Trump, Moon agree to show muscle after North Korea N-test

epa06184533 A handout photo made available by the South Korean Defense Ministry shows the South Korean Navy holding a live-fire drill at an undisclosed location off the east coast of South Korea, 05 September 2017, in response to North Korea's sixth nuclear test on 03 September.  EPA-EFE/SOUTH KOREAN DEFENSE MINISTRY HA  HANDOUT EDITORIAL USE ONLY/NO SALES

Bloomberg

US President Donald Trump agreed to support billions of
dollars in new weapons sales to South Korea after North Korea’s largest nuclear test, while his ambassador to the United Nations said the US would seek the strongest possible sanctions against Kim Jong Un’s regime.
Ambassador Nikki Haley said at a meeting of the UN Security Council that Kim was “begging for war” after testing what he claimed was a hydrogen bomb. “Only the strongest sanctions will enable us to resolve this problem through diplomacy,” she said.
Hours after Haley spoke, the Seoul-based Asia Business Daily reported that North Korea was preparing to launch an intercontinental ballistic missile before Saturday. In a phone conversation with South Korean President Moon Jae-In, Trump said he would support “in principle” the US ally fitting its missiles with heavier warheads, boosting its deterrence against North Korea.
Trump and Moon “agreed to maximize pressure on North Korea using all means at their disposal,” according to the White House statement.

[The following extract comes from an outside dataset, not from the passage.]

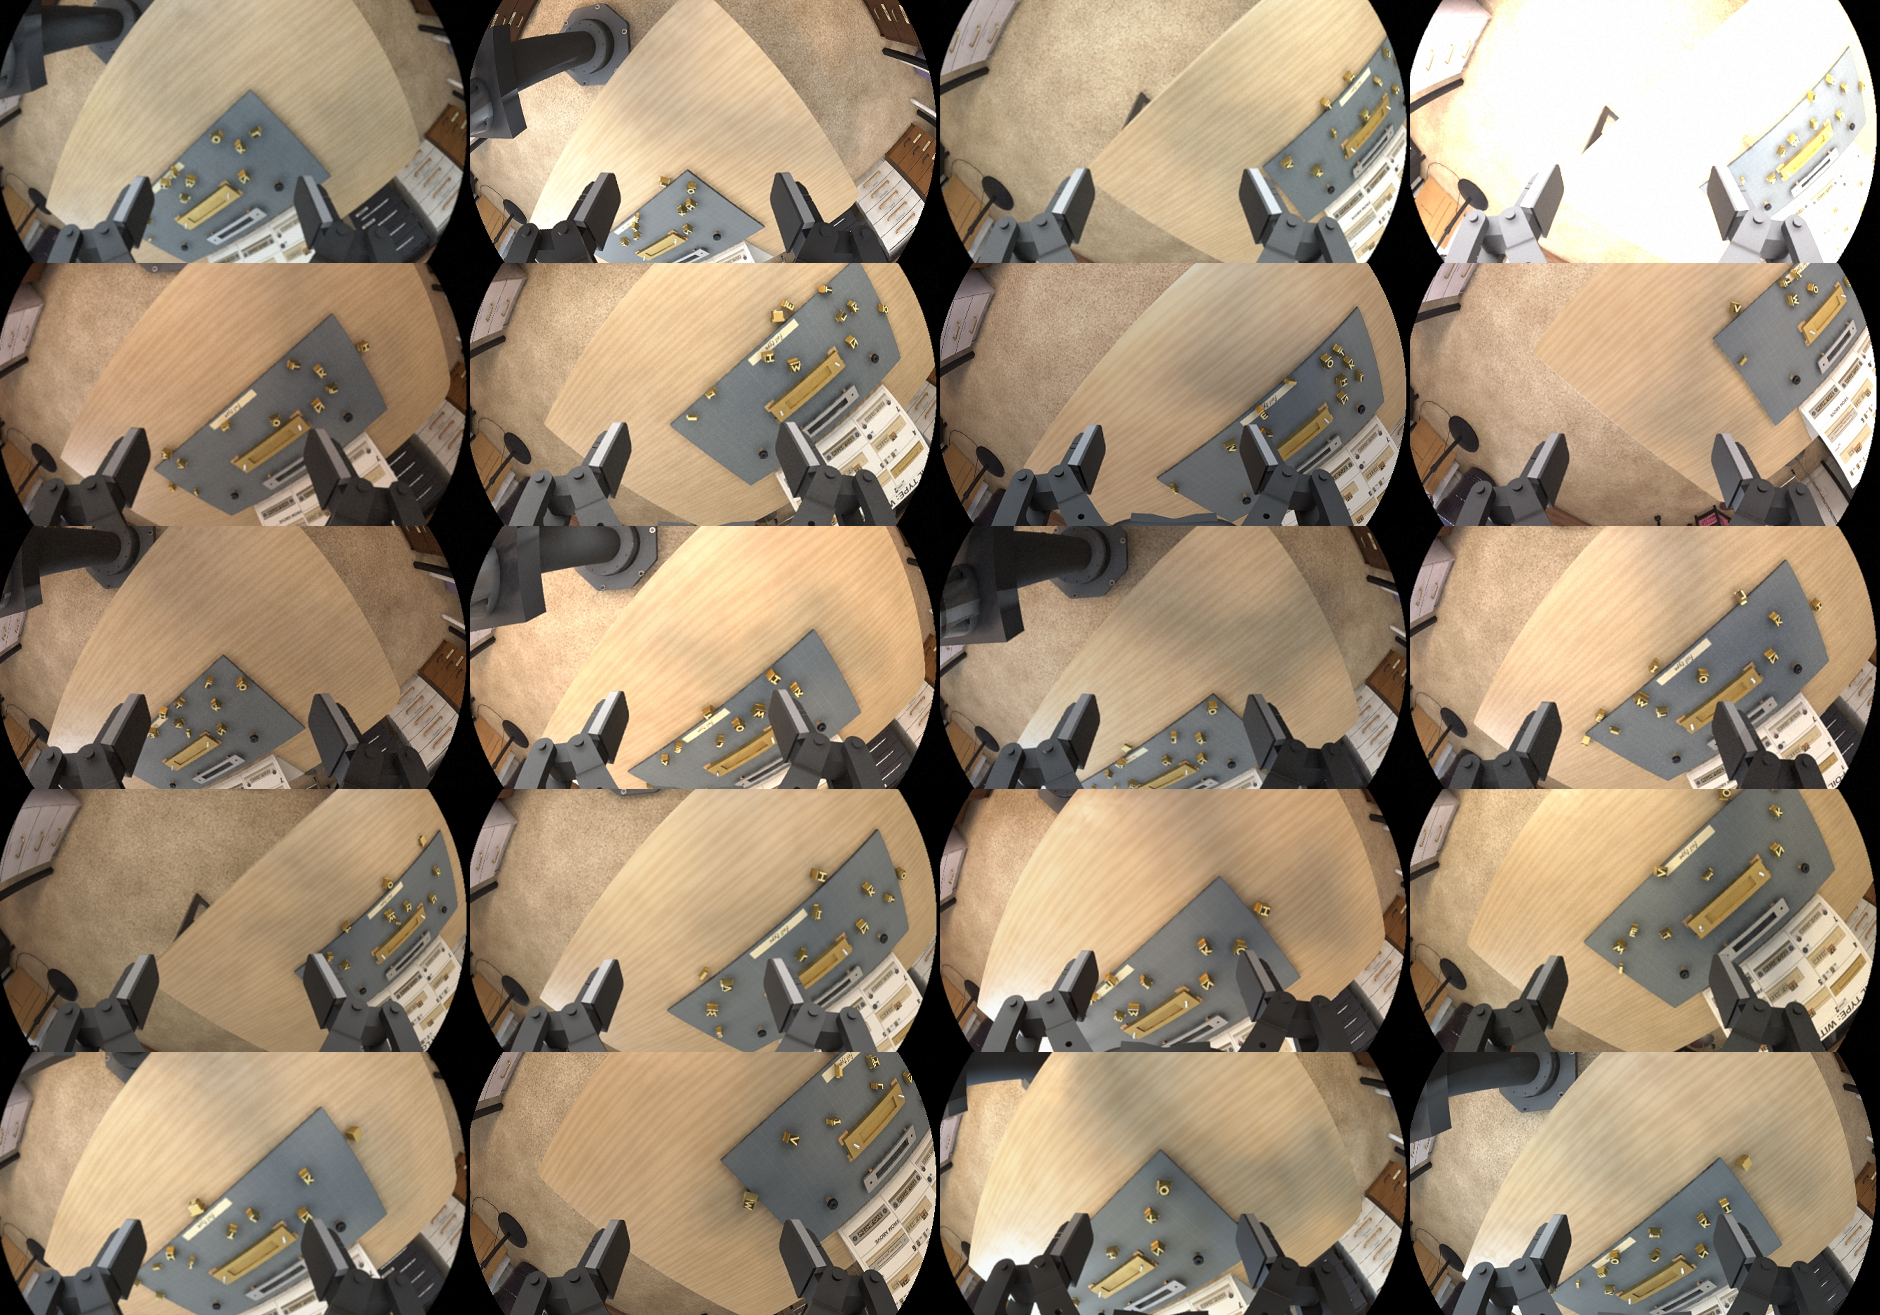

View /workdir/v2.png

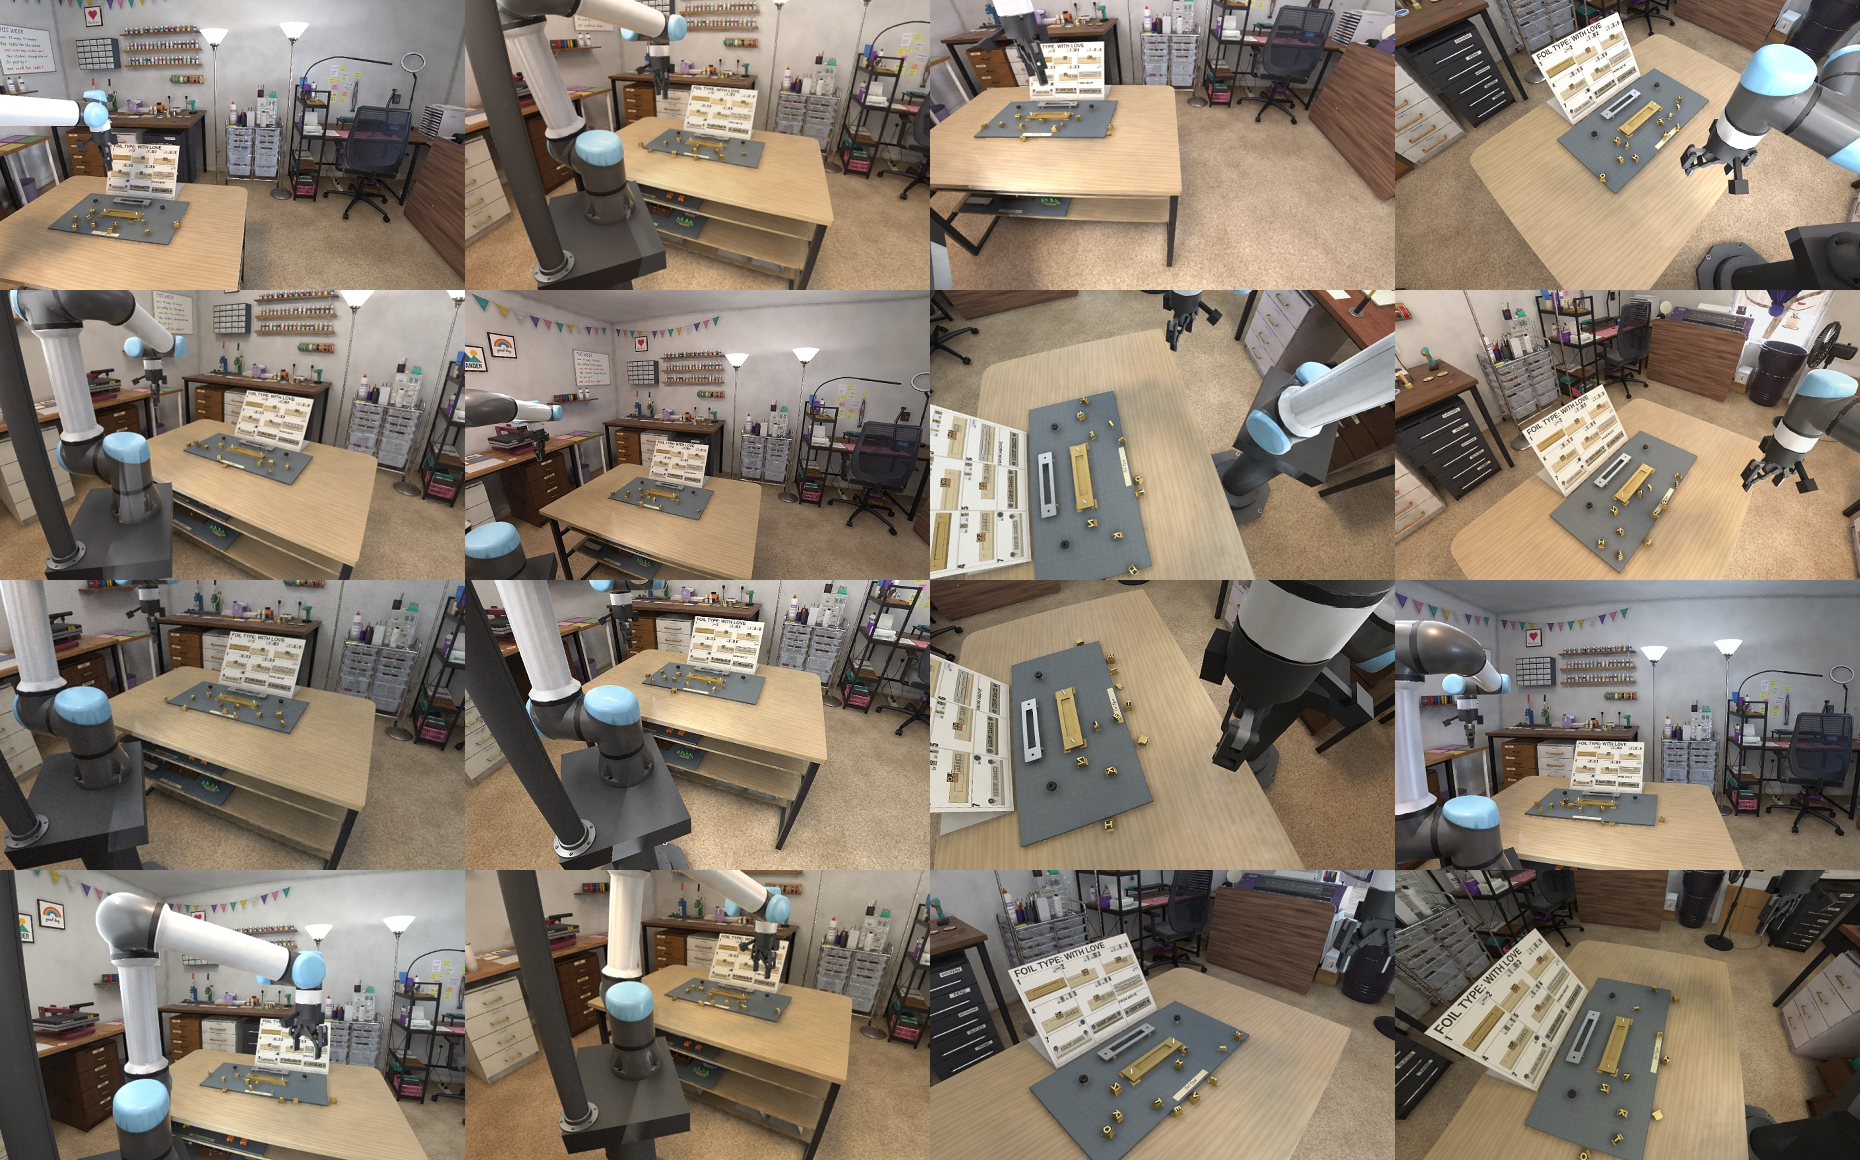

Trump “provided his conceptual approval” for South Korea to buy “many billions of dollars’ worth of military weapons and equipment” from the US.
Haley said the US would circulate new draft sanctions and wants the Security Council to vote on them September 11. Those sanctions faced resistance from veto-wielding members China and Russia, with Vladimir Putin saying he opposed leveling more “useless and ineffective” sanctions on the North Koreans.
“They’ll eat grass, but they won’t abandon their program unless they feel secure,” Putin told reporters while attending an emerging markets summit in Xiamen, China, which was hosted by Chinese counterpart Xi Jinping.
South Korea has detected “continued activities” related to North Korea missile tests in the aftermath of its sixth and most powerful nuclear detonation, according to a government official who
asked not to be named in line with government policy.
Meanwhile, the country’s defense ministry declined to comment on the Asia Business Daily report saying the isolated state was observed moving an ICBM to a launch site, and there’s a high chance of a launch before the September 9 national foundation day.
The standoff between North Korea and the US has become the most dangerous foreign crisis facing Trump, eclipsing continued military operations in the Middle East and Afghanistan.
Chang Kyung-soo, acting chief of the Defense Ministry’s policy planning office, told lawmakers in Seoul that North Korea was readying a missile firing, but didn’t give a timeframe. The Yonhap News Agency cited the South Korea’s spy agency as saying there is a chance Pyongyang could fire an ICBM into the Pacific Ocean.
North Korea has previously threatened to launch missiles toward Guam. South Korea’s Defense Ministry will review “various possible options” to find a “realistic” solution to North Korea’s threats, spokesman Moon Sang-gyun told reporters in Seoul on Tuesday. He was clarifying Defense Minister Song Young-moo’s comment yesterday that redeployment of US tactical nuclear weapons could be an option. The nation’s navy also began live-fire drills involving 20 vessels — exercises that will continue through Saturday, South Korea has removed the final administrative hurdle for the full deployment of a US missile defense system known as Thaad, which China views as a threat to the
region’s “strategic equilibrium.”
South Korea’s military also conducted a live-fire drill, firing a surface-to-surface ballistic missile and air-to-ground rocket into the sea between the Korean peninsula and Japan, with North Korea’s nuclear test site the virtual target.
Haley reinforced Trump’s threat on Twitter to cut off trade with nations that do business with North Korea, though many observers say that would be an unlikely step. While the US has often threatened a China trade war, Trump is yet
to follow through, in part given
the risk that would create for his own economy. China is North Korea’s main ally and trading partner. It is also the US’s biggest trading partner. Foreign Ministry spoke-sman Geng Shuang said Trump’s trade comments were “neither
objective nor fair.”
“What is definitely unacceptable to us is a situation in which on the one hand we work to resolve this issue peacefully but on the other hand our own interests are subject to sanctions and jeopardized,” Geng said at a regular briefing in Beijing. Trump, who reportedly threatened over the weekend to pull out of the US-South Korea trade agreement, had taken aim at President Moon’s administration.